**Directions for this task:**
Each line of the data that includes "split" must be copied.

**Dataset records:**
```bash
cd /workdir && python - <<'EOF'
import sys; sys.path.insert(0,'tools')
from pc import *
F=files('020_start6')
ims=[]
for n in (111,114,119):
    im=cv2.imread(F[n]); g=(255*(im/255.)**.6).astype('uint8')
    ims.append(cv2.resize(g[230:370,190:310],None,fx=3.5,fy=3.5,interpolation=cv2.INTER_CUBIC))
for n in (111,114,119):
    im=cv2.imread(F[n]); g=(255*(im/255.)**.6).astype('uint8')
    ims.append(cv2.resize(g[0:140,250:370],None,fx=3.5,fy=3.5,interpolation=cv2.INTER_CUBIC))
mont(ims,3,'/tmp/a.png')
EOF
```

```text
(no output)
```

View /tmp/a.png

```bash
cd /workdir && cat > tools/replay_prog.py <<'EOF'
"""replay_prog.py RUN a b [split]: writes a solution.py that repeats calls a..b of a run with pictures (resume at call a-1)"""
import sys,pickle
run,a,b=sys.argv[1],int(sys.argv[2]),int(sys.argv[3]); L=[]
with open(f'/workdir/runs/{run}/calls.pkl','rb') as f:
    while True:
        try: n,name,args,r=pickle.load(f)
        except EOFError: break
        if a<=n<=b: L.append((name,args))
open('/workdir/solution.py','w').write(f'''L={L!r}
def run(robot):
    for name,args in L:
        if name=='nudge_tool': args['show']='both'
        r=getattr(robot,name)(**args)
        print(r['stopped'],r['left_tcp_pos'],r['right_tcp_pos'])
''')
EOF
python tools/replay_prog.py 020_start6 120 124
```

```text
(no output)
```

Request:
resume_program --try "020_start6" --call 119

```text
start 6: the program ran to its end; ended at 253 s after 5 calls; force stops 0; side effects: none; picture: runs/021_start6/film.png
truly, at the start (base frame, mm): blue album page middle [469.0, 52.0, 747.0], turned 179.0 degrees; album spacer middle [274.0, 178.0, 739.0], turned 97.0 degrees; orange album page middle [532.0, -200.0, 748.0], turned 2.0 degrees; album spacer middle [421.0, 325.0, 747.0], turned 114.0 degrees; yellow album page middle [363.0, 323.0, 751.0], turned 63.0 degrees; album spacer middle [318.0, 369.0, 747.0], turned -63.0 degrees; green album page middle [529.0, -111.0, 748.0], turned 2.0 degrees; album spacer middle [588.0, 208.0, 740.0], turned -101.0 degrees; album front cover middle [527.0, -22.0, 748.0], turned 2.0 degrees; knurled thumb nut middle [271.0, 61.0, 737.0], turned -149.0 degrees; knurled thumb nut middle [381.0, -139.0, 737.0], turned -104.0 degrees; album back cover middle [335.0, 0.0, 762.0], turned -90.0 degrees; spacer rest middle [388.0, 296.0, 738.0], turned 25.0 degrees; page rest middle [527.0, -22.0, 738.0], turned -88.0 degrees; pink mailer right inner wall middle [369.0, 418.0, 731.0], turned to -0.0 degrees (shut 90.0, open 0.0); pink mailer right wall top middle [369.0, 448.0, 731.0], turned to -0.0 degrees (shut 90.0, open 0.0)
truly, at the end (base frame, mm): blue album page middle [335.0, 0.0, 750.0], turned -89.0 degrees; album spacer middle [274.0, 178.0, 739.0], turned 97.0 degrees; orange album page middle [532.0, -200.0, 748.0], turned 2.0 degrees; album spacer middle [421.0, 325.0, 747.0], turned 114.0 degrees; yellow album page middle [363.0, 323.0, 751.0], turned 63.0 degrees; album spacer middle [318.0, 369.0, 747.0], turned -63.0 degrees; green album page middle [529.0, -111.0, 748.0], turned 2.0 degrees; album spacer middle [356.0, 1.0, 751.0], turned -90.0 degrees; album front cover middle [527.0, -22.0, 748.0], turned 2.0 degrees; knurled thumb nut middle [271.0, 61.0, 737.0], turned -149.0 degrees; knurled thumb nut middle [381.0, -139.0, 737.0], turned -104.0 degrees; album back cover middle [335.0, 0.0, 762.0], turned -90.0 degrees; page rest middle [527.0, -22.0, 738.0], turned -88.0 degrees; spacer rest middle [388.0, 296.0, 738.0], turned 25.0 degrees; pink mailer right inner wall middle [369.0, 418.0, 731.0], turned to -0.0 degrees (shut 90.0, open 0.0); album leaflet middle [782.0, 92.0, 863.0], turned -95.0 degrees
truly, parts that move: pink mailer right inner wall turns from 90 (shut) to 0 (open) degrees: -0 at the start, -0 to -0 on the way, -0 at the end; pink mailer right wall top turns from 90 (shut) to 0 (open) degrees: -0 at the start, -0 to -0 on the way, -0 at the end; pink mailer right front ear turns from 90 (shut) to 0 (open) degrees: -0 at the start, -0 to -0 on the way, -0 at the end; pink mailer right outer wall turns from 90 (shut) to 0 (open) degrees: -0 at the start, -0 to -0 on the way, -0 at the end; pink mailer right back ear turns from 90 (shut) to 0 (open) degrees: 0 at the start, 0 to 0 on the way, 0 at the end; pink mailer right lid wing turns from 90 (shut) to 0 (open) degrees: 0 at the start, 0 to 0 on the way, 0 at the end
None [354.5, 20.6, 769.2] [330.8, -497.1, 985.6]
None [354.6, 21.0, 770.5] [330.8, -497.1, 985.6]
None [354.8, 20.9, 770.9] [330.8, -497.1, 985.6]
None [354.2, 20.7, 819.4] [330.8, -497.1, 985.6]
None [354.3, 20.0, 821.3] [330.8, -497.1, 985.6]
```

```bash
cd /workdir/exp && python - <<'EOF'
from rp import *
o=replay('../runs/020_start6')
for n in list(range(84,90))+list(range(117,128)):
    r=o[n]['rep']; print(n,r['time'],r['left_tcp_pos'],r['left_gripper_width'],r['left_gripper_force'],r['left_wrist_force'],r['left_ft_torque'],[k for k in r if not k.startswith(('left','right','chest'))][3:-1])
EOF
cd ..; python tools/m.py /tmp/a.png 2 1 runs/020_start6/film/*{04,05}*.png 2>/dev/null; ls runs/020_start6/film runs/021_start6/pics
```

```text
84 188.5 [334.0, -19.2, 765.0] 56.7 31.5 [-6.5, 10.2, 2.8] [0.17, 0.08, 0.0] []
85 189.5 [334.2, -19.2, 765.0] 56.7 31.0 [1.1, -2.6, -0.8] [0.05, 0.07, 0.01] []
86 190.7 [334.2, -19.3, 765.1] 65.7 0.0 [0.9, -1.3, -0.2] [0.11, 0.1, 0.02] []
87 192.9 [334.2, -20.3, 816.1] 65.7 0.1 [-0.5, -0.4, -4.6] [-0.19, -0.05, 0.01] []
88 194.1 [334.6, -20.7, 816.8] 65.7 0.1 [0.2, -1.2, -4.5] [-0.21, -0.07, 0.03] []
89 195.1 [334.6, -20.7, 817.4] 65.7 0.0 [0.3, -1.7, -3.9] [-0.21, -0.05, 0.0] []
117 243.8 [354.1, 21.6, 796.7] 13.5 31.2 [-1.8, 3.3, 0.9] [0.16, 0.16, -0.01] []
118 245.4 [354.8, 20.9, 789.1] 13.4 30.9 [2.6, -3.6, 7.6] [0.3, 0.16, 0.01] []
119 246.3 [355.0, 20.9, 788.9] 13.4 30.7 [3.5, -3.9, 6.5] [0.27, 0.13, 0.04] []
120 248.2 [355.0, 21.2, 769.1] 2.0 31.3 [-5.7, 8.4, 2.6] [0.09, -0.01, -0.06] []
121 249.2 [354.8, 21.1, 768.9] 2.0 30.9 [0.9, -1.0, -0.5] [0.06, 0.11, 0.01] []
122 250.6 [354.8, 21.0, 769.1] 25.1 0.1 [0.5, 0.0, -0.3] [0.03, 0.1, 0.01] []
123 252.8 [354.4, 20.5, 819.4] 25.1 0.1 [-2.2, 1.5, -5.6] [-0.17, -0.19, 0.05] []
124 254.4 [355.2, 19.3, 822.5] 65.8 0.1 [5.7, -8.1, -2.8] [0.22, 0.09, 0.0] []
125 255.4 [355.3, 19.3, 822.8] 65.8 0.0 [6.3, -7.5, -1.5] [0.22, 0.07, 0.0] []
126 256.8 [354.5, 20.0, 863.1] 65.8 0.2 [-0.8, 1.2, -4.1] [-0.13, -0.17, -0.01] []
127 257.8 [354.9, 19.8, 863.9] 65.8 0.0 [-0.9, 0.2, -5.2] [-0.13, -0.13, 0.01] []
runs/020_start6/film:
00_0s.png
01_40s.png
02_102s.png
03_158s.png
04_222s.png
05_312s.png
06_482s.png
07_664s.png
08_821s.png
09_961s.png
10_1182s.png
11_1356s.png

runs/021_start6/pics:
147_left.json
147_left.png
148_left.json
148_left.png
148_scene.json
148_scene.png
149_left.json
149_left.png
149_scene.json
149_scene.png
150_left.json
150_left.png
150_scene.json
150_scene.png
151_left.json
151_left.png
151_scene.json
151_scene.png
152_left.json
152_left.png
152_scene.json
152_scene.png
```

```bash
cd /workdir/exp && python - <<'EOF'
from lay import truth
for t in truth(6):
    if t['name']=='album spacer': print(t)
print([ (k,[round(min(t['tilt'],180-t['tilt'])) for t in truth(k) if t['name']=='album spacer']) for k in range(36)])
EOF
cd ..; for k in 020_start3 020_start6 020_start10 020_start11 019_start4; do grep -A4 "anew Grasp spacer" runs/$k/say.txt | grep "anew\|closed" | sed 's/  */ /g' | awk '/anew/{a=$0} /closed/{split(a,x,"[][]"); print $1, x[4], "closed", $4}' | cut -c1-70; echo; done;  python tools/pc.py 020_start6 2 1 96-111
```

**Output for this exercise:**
"""replay_prog.py RUN a b [split]: writes a solution.py that repeats calls a..b of a run with pictures (resume at call a-1)"""
cd ..; for k in 020_start3 020_start6 020_start10 020_start11 019_start4; do grep -A4 "anew Grasp spacer" runs/$k/say.txt | grep "anew\|closed" | sed 's/  */ /g' | awk '/anew/{a=$0} /closed/{split(a,x,"[][]"); print $1, x[4], "closed", $4}' | cut -c1-70; echo; done;  python tools/pc.py 020_start6 2 1 96-111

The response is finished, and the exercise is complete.